Mi trovo di nuovo a Beloi e sto per salire sul ferry Laju Laju diretto a Dili. Nell’attesa, osservo alcune ragazze timoresi che fanno il bagno vestite, come le musulmane. Certo, 25 anni di dominazione indonesiana per certi aspetti non aiuta a far progredire l’universo femminile. Tuttavia, le nuove generazioni sono artefici di un cambiamento veloce, con i suoi aspetti positivi e negativi. Ad esempio, il matrimonio dei timoresi oggi avviene dopo che la coppia ha vissuto insieme o quando la sposa è incinta. Ha luogo solo quando le famiglie sono pronte a far fronte alle spese che queste cerimonie comportano. Le formalità matrimoniali rimangono però condizioni necessarie per il riconoscimento della sposa e dello sposo come membri delle due famiglie e della comunità. Mentre faccio queste considerazioni, una stupenda bionda in perizoma, praticamente nuda, attraversa il molo con estrema disinvoltura, in profondo contrasto con le timoresi che fanno il bagno vestite. Memore dei racconti di Carlos, colgo l’imbarazzo della gente che abbassa il capo per non guardare. I timoresi per di più, sempre secondo Carlos, perdono facilmente la testa per le bionde che, in giro dopo il tramonto, rischiano di essere molestate.
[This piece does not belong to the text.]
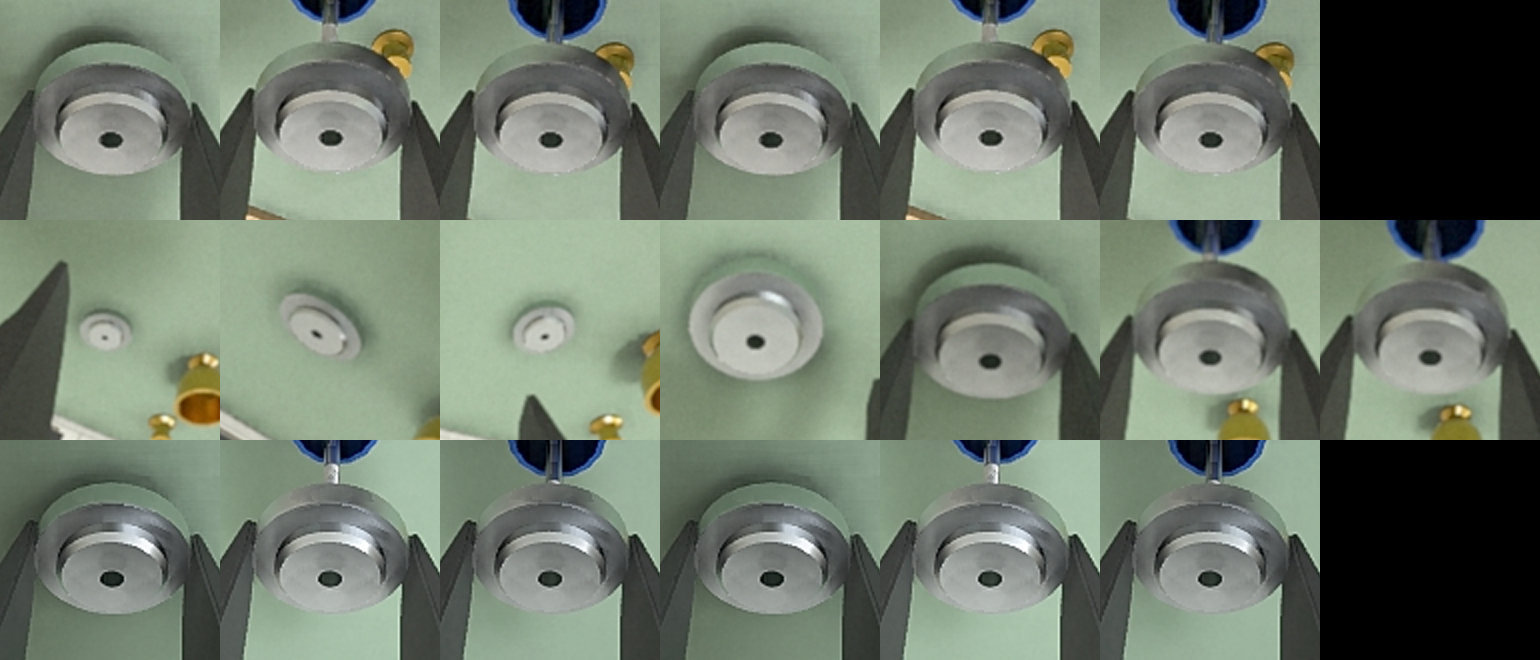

Sul ferry ritrovo lo spirito del viaggiatore nello scambio di esperienze con un giovane uomo portoghese che percorre le ex colonie per lavoro e racconta le sue impressioni sul recente viaggio in Africa: “Luanda (Angola), lui dice, è una città pericolosa ed oltremodo cara, mentre Maputo (Mozambico) è tranquilla ma non c’è niente da vedere”. In compenso mi parla con entusiasmo della bellezza della gente e della natura di Sao Tomè, aprendomi nuovi orizzonti. Sono partito alle 14:30 col mare piatto, attracco al porto di Dili alle 18. In cinque minuti di cammino, sono di nuovo alla guesthouse Da Terra di Carlos. Racconto brevemente il viaggio “Mal-dive” alle due lavoranti, Lucia e Nunzia, che ridono a crepapelle. E’ da tempo che, con rammarico, non sento più ridere così in Italia. Chissà come ridono a Sao Tomè?